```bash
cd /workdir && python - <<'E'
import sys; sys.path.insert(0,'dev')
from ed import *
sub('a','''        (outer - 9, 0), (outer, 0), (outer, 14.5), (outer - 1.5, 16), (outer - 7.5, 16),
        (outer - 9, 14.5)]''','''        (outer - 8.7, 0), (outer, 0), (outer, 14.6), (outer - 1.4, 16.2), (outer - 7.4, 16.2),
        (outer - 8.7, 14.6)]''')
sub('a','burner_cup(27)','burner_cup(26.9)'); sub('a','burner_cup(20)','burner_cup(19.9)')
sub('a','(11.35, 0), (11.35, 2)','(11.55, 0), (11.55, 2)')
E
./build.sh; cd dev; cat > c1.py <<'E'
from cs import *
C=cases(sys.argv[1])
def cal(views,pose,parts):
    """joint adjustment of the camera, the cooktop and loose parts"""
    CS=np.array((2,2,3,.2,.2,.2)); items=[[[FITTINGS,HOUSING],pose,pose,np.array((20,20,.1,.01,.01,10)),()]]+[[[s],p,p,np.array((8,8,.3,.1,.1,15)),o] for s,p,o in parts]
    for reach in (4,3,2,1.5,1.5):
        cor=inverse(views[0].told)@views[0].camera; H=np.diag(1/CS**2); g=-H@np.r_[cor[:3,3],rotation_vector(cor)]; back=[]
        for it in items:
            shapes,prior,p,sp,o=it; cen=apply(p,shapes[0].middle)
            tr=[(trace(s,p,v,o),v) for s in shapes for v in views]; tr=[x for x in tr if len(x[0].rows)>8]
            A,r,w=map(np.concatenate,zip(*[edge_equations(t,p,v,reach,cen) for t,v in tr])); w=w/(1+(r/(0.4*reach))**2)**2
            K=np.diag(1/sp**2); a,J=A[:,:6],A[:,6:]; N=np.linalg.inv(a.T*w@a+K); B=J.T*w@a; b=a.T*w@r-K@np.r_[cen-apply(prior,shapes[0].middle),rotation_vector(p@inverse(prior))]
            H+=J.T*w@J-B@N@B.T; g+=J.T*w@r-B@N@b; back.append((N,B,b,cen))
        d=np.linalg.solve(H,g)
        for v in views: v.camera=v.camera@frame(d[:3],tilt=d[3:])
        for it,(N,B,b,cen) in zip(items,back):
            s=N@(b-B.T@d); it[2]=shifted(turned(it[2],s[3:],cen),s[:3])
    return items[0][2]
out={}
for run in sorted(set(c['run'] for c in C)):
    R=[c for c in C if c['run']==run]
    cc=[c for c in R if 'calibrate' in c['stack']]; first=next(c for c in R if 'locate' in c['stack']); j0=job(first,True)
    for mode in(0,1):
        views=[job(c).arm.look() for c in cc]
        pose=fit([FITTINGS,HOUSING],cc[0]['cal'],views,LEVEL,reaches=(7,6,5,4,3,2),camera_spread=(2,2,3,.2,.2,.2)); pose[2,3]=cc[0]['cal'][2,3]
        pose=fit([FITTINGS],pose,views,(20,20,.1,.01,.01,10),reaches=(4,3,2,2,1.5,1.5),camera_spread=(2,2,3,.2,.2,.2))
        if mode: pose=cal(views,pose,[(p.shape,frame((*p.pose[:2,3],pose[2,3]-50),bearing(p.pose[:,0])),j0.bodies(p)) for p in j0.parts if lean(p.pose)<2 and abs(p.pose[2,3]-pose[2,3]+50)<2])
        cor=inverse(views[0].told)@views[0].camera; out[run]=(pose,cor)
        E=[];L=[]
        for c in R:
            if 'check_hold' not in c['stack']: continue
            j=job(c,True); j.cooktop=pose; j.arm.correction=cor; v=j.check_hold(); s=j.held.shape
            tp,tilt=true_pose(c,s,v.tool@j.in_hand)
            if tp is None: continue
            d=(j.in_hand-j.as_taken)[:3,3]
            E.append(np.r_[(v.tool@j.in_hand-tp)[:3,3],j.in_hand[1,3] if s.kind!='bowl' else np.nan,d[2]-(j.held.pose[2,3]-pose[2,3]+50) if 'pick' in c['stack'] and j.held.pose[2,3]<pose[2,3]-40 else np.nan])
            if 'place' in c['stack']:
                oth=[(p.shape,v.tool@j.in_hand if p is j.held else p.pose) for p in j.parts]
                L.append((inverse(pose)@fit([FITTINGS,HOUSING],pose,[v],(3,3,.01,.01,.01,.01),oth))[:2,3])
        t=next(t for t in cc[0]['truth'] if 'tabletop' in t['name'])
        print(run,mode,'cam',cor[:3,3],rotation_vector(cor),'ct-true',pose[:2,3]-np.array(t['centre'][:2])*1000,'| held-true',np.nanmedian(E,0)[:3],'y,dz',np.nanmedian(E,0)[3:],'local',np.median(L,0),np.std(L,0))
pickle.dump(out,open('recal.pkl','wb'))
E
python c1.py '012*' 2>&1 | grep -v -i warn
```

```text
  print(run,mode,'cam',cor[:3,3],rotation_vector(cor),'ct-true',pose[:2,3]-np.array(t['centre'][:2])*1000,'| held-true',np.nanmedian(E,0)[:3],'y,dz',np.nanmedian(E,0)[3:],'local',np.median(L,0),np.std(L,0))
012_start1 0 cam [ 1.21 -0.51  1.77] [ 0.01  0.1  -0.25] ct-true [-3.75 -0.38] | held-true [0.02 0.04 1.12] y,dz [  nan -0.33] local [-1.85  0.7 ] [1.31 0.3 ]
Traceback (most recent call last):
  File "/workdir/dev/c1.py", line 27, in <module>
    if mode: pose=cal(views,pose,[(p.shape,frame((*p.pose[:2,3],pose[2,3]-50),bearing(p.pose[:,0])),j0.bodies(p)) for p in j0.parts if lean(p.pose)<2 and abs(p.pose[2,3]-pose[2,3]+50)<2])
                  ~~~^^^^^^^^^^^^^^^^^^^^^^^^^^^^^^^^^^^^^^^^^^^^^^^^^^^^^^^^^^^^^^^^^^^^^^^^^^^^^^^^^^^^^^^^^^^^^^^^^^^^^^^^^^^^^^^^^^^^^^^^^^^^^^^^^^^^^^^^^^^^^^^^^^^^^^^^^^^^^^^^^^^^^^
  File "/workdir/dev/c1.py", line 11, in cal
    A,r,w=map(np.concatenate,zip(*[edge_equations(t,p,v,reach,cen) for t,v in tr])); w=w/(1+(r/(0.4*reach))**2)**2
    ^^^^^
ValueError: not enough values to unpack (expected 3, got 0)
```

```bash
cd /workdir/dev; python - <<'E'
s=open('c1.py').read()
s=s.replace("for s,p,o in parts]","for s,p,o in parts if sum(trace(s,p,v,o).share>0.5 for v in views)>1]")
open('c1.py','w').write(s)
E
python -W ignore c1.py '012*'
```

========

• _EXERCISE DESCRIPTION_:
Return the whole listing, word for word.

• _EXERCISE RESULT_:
```bash
cd /workdir && python - <<'E'
import sys; sys.path.insert(0,'dev')
from ed import *
sub('a','''        (outer - 9, 0), (outer, 0), (outer, 14.5), (outer - 1.5, 16), (outer - 7.5, 16),
        (outer - 9, 14.5)]''','''        (outer - 8.7, 0), (outer, 0), (outer, 14.6), (outer - 1.4, 16.2), (outer - 7.4, 16.2),
        (outer - 8.7, 14.6)]''')
sub('a','burner_cup(27)','burner_cup(26.9)'); sub('a','burner_cup(20)','burner_cup(19.9)')
sub('a','(11.35, 0), (11.35, 2)','(11.55, 0), (11.55, 2)')
E
./build.sh; cd dev; cat > c1.py <<'E'
from cs import *
C=cases(sys.argv[1])
def cal(views,pose,parts):
    """joint adjustment of the camera, the cooktop and loose parts"""
    CS=np.array((2,2,3,.2,.2,.2)); items=[[[FITTINGS,HOUSING],pose,pose,np.array((20,20,.1,.01,.01,10)),()]]+[[[s],p,p,np.array((8,8,.3,.1,.1,15)),o] for s,p,o in parts]
    for reach in (4,3,2,1.5,1.5):
        cor=inverse(views[0].told)@views[0].camera; H=np.diag(1/CS**2); g=-H@np.r_[cor[:3,3],rotation_vector(cor)]; back=[]
        for it in items:
            shapes,prior,p,sp,o=it; cen=apply(p,shapes[0].middle)
            tr=[(trace(s,p,v,o),v) for s in shapes for v in views]; tr=[x for x in tr if len(x[0].rows)>8]
            A,r,w=map(np.concatenate,zip(*[edge_equations(t,p,v,reach,cen) for t,v in tr])); w=w/(1+(r/(0.4*reach))**2)**2
            K=np.diag(1/sp**2); a,J=A[:,:6],A[:,6:]; N=np.linalg.inv(a.T*w@a+K); B=J.T*w@a; b=a.T*w@r-K@np.r_[cen-apply(prior,shapes[0].middle),rotation_vector(p@inverse(prior))]
            H+=J.T*w@J-B@N@B.T; g+=J.T*w@r-B@N@b; back.append((N,B,b,cen))
        d=np.linalg.solve(H,g)
        for v in views: v.camera=v.camera@frame(d[:3],tilt=d[3:])
        for it,(N,B,b,cen) in zip(items,back):
            s=N@(b-B.T@d); it[2]=shifted(turned(it[2],s[3:],cen),s[:3])
    return items[0][2]
out={}
for run in sorted(set(c['run'] for c in C)):
    R=[c for c in C if c['run']==run]
    cc=[c for c in R if 'calibrate' in c['stack']]; first=next(c for c in R if 'locate' in c['stack']); j0=job(first,True)
    for mode in(0,1):
        views=[job(c).arm.look() for c in cc]
        pose=fit([FITTINGS,HOUSING],cc[0]['cal'],views,LEVEL,reaches=(7,6,5,4,3,2),camera_spread=(2,2,3,.2,.2,.2)); pose[2,3]=cc[0]['cal'][2,3]
        pose=fit([FITTINGS],pose,views,(20,20,.1,.01,.01,10),reaches=(4,3,2,2,1.5,1.5),camera_spread=(2,2,3,.2,.2,.2))
        if mode: pose=cal(views,pose,[(p.shape,frame((*p.pose[:2,3],pose[2,3]-50),bearing(p.pose[:,0])),j0.bodies(p)) for p in j0.parts if lean(p.pose)<2 and abs(p.pose[2,3]-pose[2,3]+50)<2])
        cor=inverse(views[0].told)@views[0].camera; out[run]=(pose,cor)
        E=[];L=[]
        for c in R:
            if 'check_hold' not in c['stack']: continue
            j=job(c,True); j.cooktop=pose; j.arm.correction=cor; v=j.check_hold(); s=j.held.shape
            tp,tilt=true_pose(c,s,v.tool@j.in_hand)
            if tp is None: continue
            d=(j.in_hand-j.as_taken)[:3,3]
            E.append(np.r_[(v.tool@j.in_hand-tp)[:3,3],j.in_hand[1,3] if s.kind!='bowl' else np.nan,d[2]-(j.held.pose[2,3]-pose[2,3]+50) if 'pick' in c['stack'] and j.held.pose[2,3]<pose[2,3]-40 else np.nan])
            if 'place' in c['stack']:
                oth=[(p.shape,v.tool@j.in_hand if p is j.held else p.pose) for p in j.parts]
                L.append((inverse(pose)@fit([FITTINGS,HOUSING],pose,[v],(3,3,.01,.01,.01,.01),oth))[:2,3])
        t=next(t for t in cc[0]['truth'] if 'tabletop' in t['name'])
        print(run,mode,'cam',cor[:3,3],rotation_vector(cor),'ct-true',pose[:2,3]-np.array(t['centre'][:2])*1000,'| held-true',np.nanmedian(E,0)[:3],'y,dz',np.nanmedian(E,0)[3:],'local',np.median(L,0),np.std(L,0))
pickle.dump(out,open('recal.pkl','wb'))
E
python c1.py '012*' 2>&1 | grep -v -i warn
```

```text
  print(run,mode,'cam',cor[:3,3],rotation_vector(cor),'ct-true',pose[:2,3]-np.array(t['centre'][:2])*1000,'| held-true',np.nanmedian(E,0)[:3],'y,dz',np.nanmedian(E,0)[3:],'local',np.median(L,0),np.std(L,0))
012_start1 0 cam [ 1.21 -0.51  1.77] [ 0.01  0.1  -0.25] ct-true [-3.75 -0.38] | held-true [0.02 0.04 1.12] y,dz [  nan -0.33] local [-1.85  0.7 ] [1.31 0.3 ]
Traceback (most recent call last):
  File "/workdir/dev/c1.py", line 27, in <module>
    if mode: pose=cal(views,pose,[(p.shape,frame((*p.pose[:2,3],pose[2,3]-50),bearing(p.pose[:,0])),j0.bodies(p)) for p in j0.parts if lean(p.pose)<2 and abs(p.pose[2,3]-pose[2,3]+50)<2])
                  ~~~^^^^^^^^^^^^^^^^^^^^^^^^^^^^^^^^^^^^^^^^^^^^^^^^^^^^^^^^^^^^^^^^^^^^^^^^^^^^^^^^^^^^^^^^^^^^^^^^^^^^^^^^^^^^^^^^^^^^^^^^^^^^^^^^^^^^^^^^^^^^^^^^^^^^^^^^^^^^^^^^^^^^^^
  File "/workdir/dev/c1.py", line 11, in cal
    A,r,w=map(np.concatenate,zip(*[edge_equations(t,p,v,reach,cen) for t,v in tr])); w=w/(1+(r/(0.4*reach))**2)**2
    ^^^^^
ValueError: not enough values to unpack (expected 3, got 0)
```

```bash
cd /workdir/dev; python - <<'E'
s=open('c1.py').read()
s=s.replace("for s,p,o in parts]","for s,p,o in parts if sum(trace(s,p,v,o).share>0.5 for v in views)>1]")
open('c1.py','w').write(s)
E
python -W ignore c1.py '012*'
```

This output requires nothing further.